Similarly with statins. My suspicion is that some people became worried about statins because a row amongst doctors reported widely in the media gave the incorrect impression that medical science is divided on the safety of the drugs. As Peter Weissberg said emphatically at the SMC briefing: “There is no debate that patients who have suffered a heart attack or stroke should be taking statins to reduce their risk of another cardiovascular event.”

The SMC believes in scientists engaging more often and more effectively in science controversies being played out in the media. We embrace these debates and see them as an opportunity to get the best evidence to the wider public when they care the most. But it’s critical that the public don’t come out of the other end of debates on vaccines, statins or climate change still unclear as to where the best evidence lies, or believing that scientific opinion is split down the middle where it is not. If they do, we are not getting this right.

 

This blog contains the thoughts of the author rather than representing the work or policy of the Science Media Centre.

One Response to statins wars – a debate worth having?

  1. I basically agree with all you say on this. And MMR is definitely a useful historical example to extrapolate from in this case. But actually what I think was also missing then, and now with statins, is a slightly more sophisticated understanding of the psychology of patients and their loved …

    I basically agree with all you say on this. And MMR is definitely a useful historical example to extrapolate from in this case. But actually what I think was also missing then, and now with statins, is a slightly more sophisticated understanding of the psychology of patients and their loved ones, by media.

    As a journalist you have to “test the mood” before you decide on how to frame an article. This is much easier for a subject that will have overt opinions and expressions of emotion being thrown around twitter. Science and medical research isn’t so easy to judge…

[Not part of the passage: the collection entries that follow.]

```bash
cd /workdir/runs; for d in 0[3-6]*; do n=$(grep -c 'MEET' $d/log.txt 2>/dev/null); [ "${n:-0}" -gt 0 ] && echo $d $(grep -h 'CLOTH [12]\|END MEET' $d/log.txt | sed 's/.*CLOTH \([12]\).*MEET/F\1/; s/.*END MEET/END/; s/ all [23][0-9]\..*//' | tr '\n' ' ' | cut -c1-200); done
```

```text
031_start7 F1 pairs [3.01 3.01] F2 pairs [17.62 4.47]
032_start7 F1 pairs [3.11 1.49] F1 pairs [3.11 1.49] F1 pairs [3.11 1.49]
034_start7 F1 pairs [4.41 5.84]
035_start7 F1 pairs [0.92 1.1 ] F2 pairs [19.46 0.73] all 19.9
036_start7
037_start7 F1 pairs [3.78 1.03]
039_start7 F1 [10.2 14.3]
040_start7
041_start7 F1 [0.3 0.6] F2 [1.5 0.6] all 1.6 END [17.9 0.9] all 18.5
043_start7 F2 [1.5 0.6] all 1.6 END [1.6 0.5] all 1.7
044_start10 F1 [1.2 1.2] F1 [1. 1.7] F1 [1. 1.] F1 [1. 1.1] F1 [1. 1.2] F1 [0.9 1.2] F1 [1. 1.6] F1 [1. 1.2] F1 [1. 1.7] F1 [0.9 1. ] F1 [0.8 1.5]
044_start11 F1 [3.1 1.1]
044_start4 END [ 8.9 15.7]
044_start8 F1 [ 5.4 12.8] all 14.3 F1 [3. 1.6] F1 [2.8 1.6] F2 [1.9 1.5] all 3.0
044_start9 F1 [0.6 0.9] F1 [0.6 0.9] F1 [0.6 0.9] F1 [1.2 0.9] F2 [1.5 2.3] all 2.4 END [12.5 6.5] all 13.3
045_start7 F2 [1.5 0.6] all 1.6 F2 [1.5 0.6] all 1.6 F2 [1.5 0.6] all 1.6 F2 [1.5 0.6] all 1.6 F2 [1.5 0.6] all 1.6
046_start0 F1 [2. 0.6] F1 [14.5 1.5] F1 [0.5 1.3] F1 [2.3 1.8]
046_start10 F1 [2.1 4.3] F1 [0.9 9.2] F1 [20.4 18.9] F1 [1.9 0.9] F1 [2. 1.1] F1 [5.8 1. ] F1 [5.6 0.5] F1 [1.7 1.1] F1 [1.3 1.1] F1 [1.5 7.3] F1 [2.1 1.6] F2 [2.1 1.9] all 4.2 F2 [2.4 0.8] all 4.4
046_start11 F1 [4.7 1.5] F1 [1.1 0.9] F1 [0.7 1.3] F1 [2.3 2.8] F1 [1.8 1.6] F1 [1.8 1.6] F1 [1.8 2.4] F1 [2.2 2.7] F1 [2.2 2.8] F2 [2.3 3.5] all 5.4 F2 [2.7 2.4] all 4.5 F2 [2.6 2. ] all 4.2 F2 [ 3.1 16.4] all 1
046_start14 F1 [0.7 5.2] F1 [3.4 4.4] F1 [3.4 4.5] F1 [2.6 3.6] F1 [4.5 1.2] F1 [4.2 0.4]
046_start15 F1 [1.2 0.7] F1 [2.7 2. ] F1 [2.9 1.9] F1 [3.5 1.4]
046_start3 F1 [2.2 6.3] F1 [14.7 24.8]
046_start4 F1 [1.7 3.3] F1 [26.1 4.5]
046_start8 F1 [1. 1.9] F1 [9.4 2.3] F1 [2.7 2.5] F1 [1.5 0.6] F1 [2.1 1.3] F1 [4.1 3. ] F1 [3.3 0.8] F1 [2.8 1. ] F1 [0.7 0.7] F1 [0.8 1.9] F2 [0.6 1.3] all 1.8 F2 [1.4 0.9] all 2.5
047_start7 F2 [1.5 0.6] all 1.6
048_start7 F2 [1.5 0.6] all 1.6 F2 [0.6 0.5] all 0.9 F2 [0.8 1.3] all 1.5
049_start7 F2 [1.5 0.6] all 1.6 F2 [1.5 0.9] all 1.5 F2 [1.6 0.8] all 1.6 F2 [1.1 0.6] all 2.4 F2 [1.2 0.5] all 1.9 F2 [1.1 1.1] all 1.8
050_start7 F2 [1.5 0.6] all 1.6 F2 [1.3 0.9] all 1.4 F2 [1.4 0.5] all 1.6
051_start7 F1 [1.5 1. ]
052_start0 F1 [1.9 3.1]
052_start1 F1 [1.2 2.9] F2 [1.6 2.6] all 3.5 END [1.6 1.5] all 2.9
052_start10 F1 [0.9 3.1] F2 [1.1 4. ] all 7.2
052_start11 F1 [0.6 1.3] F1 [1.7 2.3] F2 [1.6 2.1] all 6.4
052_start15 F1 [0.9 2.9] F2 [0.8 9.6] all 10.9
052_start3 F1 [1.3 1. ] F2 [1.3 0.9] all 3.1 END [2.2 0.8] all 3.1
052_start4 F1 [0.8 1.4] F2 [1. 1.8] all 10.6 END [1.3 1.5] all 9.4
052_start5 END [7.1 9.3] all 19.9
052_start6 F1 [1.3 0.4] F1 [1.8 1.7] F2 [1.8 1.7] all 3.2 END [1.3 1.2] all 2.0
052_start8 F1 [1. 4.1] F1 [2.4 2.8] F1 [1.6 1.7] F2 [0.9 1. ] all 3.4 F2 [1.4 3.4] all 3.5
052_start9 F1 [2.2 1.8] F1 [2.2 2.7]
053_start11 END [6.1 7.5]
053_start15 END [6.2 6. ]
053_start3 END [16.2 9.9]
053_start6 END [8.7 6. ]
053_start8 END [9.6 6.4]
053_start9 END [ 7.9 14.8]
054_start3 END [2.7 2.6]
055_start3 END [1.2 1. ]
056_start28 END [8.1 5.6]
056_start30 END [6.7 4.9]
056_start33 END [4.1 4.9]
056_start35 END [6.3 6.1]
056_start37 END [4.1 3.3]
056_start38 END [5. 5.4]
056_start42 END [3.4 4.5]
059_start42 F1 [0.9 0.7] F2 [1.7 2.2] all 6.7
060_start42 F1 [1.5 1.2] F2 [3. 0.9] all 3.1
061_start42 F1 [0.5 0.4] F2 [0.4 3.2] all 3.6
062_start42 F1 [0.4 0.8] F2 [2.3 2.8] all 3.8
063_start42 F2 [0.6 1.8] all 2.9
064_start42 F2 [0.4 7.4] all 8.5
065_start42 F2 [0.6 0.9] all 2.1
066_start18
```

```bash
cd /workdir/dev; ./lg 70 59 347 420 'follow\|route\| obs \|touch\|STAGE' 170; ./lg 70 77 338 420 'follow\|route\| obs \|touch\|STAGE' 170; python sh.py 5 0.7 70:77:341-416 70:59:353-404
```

    With MMR, one of the driving factors in the debacle was the paucity of understanding, support, and treatment for autistic kids at the time. In that background context, parents were already looking for a reason and for someone to blame for the situation they found themselves in, and for something to do that might make a difference. That made Wakefield’s slick PR offensive absolutely irresistible.

    In the case of statins, I’m less sure, but there’s something around taking medication everyday that people hate. And most of all people hate being made to take meds everyday when they don’t feel unwell. And add to that the potential for some quite unpleasant side effects in some people, and frankly who would be able to avoid an excuse to stop taking them.

    The same thing happened several times with contraceptive pills, too.

    If the media presents an irresistible option, public behaviour will follow in line. That’s also why hope changes more than fear, ultimately.

    At the same time, is it really the job of the media to tell people to take their pills? I don’t think so. But it absolutely is the job of the media to be able to accurately follow through the consequences of whether and how a story gets reported and make a call on whether it is consistent with their values. That of course depends on the stated values, whether news value trumps ethics, and, frankly, how responsible to society an outlet is – many could do much, much better…even our beloved BBC.